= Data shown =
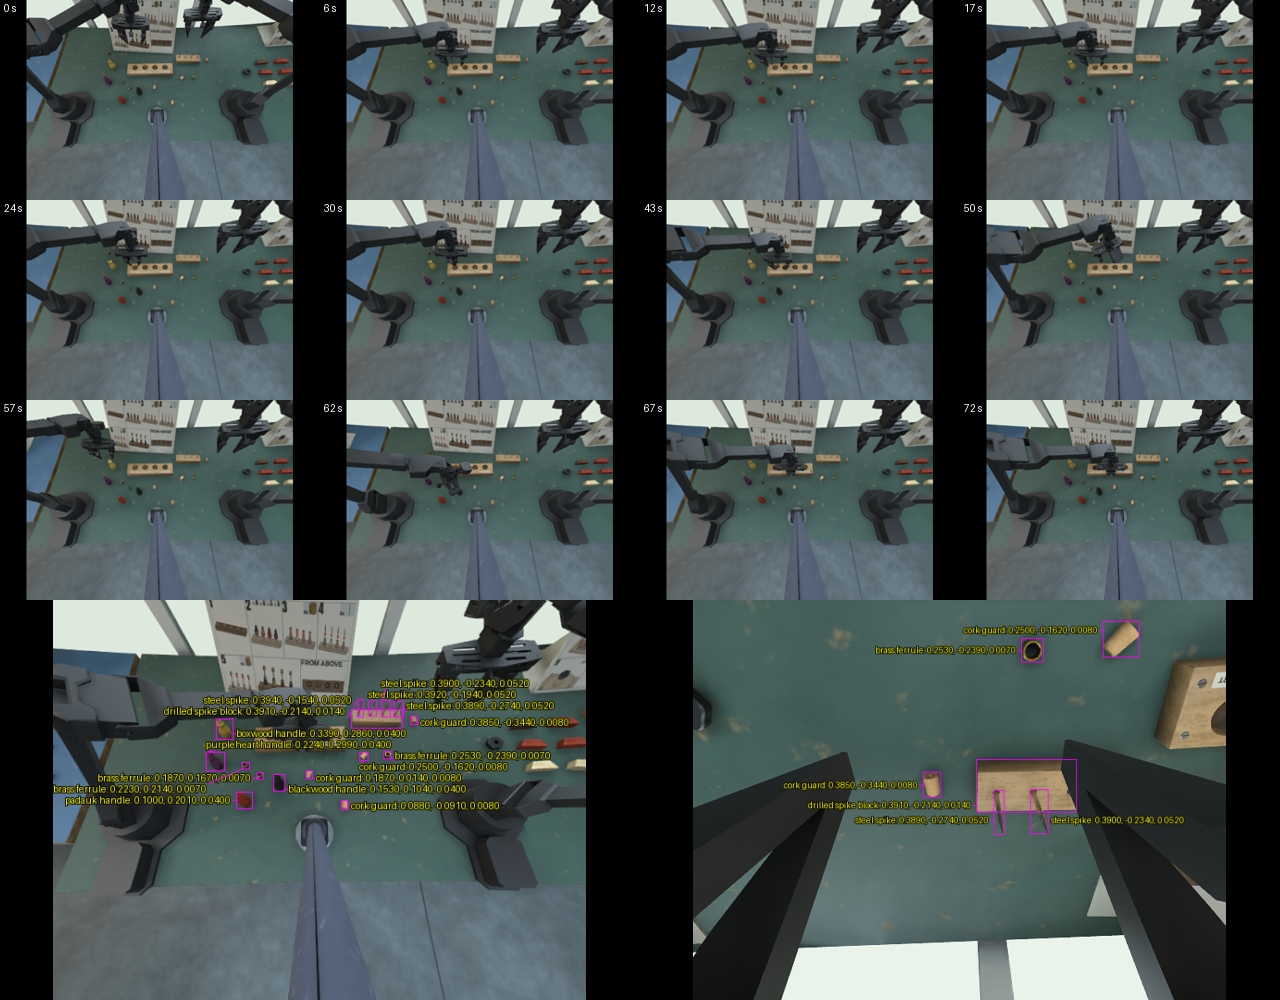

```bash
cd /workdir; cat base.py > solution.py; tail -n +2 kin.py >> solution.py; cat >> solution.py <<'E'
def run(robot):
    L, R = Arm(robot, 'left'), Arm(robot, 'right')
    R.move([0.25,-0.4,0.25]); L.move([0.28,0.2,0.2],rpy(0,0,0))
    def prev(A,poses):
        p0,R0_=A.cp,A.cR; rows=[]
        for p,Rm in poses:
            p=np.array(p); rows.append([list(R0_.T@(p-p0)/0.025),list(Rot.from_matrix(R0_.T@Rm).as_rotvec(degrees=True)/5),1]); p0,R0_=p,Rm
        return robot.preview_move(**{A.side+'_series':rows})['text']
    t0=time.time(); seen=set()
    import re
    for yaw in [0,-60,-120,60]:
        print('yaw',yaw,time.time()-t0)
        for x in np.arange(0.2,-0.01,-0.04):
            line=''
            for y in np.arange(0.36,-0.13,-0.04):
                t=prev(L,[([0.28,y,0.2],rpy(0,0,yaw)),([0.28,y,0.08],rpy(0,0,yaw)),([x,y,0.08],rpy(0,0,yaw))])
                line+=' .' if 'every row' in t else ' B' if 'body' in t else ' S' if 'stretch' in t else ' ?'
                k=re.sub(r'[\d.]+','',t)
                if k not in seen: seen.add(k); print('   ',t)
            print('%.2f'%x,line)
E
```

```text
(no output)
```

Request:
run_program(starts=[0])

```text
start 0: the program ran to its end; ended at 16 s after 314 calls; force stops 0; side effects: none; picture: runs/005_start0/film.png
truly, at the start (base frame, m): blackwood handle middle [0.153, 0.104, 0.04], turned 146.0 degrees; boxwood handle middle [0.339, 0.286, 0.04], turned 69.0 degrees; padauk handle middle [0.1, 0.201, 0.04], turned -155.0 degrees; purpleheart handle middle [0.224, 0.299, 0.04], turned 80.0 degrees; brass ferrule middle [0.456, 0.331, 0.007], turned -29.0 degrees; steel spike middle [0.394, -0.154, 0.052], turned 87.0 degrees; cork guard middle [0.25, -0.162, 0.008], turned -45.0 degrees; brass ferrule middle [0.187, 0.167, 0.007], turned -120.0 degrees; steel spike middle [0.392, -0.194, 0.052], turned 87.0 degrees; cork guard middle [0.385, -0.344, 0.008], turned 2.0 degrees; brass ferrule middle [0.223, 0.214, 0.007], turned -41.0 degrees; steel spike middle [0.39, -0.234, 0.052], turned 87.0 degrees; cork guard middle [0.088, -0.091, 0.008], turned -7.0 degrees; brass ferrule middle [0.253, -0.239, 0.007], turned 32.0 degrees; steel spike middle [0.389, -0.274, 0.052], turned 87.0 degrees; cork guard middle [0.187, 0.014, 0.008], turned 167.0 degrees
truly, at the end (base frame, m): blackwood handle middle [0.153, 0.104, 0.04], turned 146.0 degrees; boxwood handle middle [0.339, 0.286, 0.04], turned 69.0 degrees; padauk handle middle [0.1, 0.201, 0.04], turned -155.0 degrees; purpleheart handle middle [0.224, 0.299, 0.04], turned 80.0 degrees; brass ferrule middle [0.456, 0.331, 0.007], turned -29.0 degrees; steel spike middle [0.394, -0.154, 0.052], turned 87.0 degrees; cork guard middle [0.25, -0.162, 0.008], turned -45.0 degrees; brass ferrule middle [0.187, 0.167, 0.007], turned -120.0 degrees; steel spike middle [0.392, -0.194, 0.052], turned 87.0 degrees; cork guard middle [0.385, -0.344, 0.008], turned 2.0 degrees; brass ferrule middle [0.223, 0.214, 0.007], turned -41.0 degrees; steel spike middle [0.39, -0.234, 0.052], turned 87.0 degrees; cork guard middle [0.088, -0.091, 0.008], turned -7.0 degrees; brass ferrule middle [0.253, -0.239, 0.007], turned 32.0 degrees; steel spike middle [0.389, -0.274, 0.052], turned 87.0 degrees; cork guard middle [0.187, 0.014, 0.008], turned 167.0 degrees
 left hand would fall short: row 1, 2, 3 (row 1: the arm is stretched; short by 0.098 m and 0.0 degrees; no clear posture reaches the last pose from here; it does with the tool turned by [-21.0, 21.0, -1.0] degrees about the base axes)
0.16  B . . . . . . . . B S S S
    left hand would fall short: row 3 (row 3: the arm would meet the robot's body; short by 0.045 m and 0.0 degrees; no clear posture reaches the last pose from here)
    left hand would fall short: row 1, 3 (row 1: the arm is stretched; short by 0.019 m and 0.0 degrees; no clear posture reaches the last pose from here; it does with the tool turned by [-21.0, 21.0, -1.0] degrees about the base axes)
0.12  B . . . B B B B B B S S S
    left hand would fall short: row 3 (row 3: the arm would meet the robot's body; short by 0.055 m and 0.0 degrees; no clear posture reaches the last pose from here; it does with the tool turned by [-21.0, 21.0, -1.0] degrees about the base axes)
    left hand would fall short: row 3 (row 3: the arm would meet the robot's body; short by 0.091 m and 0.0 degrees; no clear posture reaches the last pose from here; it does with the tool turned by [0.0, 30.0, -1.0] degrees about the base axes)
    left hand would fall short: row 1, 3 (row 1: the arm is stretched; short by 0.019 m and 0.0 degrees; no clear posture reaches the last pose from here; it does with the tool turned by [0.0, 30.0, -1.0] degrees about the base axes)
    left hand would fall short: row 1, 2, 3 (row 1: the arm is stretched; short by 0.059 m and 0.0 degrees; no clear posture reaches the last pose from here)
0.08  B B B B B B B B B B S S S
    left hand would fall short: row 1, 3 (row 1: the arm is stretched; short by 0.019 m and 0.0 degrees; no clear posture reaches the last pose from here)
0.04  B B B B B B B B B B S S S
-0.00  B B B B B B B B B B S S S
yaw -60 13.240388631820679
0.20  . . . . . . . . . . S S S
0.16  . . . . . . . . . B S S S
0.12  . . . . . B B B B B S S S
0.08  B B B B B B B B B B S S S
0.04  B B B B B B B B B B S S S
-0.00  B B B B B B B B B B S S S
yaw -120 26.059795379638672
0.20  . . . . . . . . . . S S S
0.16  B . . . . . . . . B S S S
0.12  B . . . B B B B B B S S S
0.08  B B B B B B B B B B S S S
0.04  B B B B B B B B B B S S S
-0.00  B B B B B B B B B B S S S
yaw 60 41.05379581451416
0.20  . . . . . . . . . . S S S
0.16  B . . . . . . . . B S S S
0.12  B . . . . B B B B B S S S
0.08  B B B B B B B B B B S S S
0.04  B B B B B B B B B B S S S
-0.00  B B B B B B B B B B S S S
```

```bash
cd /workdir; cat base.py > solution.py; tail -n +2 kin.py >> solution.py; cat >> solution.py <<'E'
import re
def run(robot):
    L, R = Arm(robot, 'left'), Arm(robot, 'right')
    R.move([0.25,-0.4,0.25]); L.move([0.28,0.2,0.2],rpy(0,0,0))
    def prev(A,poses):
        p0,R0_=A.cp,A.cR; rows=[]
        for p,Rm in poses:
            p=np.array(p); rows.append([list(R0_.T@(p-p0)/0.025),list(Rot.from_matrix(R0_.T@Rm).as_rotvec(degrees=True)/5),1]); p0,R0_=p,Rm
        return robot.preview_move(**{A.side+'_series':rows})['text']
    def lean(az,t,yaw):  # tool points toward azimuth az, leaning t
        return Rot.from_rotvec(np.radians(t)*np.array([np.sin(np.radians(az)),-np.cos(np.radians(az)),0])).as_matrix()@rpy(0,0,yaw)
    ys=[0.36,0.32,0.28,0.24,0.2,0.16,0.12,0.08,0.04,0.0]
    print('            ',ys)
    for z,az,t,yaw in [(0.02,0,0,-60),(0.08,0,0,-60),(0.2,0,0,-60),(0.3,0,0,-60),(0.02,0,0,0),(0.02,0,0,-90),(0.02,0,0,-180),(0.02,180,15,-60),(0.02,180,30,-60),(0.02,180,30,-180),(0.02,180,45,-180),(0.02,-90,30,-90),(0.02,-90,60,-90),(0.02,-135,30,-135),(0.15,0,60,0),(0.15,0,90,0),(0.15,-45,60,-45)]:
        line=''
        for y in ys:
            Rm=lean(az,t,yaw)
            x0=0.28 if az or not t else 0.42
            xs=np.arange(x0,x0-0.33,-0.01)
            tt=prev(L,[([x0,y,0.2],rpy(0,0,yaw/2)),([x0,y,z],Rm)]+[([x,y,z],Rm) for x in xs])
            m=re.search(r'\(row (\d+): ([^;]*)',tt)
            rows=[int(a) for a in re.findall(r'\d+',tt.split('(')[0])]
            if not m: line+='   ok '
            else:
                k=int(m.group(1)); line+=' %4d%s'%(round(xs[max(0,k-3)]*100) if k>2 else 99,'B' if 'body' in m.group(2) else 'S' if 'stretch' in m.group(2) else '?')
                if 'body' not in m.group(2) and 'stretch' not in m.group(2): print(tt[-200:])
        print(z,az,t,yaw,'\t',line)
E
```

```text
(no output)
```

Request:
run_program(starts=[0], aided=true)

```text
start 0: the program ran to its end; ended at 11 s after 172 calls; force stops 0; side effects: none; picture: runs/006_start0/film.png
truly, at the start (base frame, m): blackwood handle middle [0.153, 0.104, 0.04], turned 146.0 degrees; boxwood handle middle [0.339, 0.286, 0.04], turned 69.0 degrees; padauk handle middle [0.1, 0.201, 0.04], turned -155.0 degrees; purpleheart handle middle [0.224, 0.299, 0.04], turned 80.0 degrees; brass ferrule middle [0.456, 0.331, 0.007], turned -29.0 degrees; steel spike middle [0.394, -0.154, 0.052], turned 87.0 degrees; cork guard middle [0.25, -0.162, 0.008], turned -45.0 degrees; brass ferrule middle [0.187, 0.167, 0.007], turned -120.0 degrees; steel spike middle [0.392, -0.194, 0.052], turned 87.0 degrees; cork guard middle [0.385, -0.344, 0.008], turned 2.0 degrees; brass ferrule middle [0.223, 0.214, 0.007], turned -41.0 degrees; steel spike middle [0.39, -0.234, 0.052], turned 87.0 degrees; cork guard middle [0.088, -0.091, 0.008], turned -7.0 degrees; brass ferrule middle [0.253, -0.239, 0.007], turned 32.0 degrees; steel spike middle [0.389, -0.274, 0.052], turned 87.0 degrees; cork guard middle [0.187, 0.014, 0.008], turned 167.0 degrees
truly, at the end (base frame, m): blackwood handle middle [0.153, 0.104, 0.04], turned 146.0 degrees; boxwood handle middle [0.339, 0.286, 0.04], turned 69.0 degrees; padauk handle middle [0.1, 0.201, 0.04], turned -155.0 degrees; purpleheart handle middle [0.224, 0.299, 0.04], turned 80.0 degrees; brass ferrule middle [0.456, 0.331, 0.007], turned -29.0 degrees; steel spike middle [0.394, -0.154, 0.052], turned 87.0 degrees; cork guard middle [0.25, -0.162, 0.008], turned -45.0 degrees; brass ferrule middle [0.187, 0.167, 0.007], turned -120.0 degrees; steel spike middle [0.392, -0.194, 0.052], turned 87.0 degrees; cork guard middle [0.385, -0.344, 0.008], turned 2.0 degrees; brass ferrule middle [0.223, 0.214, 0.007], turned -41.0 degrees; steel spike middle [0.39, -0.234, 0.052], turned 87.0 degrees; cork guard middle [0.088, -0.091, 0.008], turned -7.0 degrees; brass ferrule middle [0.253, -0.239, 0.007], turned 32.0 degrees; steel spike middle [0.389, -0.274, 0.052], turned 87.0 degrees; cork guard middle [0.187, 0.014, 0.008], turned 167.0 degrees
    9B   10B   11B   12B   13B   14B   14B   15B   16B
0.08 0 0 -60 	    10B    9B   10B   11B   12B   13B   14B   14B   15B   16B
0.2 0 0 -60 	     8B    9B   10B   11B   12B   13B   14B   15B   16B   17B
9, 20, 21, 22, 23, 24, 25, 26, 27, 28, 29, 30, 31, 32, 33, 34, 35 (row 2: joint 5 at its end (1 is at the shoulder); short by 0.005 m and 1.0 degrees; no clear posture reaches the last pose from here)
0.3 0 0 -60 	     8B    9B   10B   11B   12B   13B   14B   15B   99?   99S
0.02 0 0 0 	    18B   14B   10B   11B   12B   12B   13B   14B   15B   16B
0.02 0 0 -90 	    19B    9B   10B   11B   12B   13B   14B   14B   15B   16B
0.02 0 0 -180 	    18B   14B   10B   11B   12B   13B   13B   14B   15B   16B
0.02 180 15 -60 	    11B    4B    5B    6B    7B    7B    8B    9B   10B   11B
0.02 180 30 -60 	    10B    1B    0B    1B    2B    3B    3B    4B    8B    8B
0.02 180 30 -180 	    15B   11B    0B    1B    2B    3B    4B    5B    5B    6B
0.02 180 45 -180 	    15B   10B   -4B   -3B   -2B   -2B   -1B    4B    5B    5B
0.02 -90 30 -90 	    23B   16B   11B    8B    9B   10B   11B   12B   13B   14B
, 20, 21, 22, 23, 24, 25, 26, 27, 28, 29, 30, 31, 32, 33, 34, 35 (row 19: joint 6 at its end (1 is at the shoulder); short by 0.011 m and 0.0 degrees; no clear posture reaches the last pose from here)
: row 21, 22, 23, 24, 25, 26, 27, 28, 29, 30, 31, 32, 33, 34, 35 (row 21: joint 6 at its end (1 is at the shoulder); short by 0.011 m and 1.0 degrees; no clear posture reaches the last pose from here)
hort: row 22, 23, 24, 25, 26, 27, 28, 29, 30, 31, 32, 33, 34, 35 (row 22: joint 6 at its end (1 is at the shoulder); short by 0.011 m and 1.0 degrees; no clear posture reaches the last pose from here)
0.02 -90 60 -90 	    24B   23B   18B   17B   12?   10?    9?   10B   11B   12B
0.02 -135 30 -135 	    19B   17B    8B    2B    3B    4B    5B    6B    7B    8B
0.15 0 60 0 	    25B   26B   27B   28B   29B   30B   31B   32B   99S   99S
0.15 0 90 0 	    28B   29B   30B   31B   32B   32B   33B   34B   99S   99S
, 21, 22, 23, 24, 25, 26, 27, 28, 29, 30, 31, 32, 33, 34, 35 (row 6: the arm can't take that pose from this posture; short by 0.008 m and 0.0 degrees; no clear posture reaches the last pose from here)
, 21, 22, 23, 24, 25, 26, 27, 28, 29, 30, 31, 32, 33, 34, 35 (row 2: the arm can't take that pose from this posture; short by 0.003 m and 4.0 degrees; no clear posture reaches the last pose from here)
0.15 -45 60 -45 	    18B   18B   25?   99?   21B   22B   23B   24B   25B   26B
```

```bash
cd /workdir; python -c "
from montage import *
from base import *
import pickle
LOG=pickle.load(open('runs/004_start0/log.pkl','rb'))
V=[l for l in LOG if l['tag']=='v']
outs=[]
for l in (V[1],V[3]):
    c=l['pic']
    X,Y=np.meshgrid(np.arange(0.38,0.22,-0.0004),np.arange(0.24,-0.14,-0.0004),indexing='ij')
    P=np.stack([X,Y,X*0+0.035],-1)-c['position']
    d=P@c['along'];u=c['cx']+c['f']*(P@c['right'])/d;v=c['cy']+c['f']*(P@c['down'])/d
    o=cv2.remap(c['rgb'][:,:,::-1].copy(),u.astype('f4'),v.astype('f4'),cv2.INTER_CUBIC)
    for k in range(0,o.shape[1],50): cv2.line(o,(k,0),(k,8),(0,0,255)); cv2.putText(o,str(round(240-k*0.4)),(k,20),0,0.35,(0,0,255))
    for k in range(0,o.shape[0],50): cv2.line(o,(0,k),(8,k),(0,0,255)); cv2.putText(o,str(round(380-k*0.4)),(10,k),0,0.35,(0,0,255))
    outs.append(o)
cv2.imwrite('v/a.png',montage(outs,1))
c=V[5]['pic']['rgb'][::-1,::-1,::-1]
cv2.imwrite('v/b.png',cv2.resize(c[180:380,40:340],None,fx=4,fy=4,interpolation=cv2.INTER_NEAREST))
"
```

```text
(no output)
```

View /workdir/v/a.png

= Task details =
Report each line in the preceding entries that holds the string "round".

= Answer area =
                k=int(m.group(1)); line+=' %4d%s'%(round(xs[max(0,k-3)]*100) if k>2 else 99,'B' if 'body' in m.group(2) else 'S' if 'stretch' in m.group(2) else '?')
    for k in range(0,o.shape[1],50): cv2.line(o,(k,0),(k,8),(0,0,255)); cv2.putText(o,str(round(240-k*0.4)),(k,20),0,0.35,(0,0,255))
    for k in range(0,o.shape[0],50): cv2.line(o,(0,k),(8,k),(0,0,255)); cv2.putText(o,str(round(380-k*0.4)),(10,k),0,0.35,(0,0,255))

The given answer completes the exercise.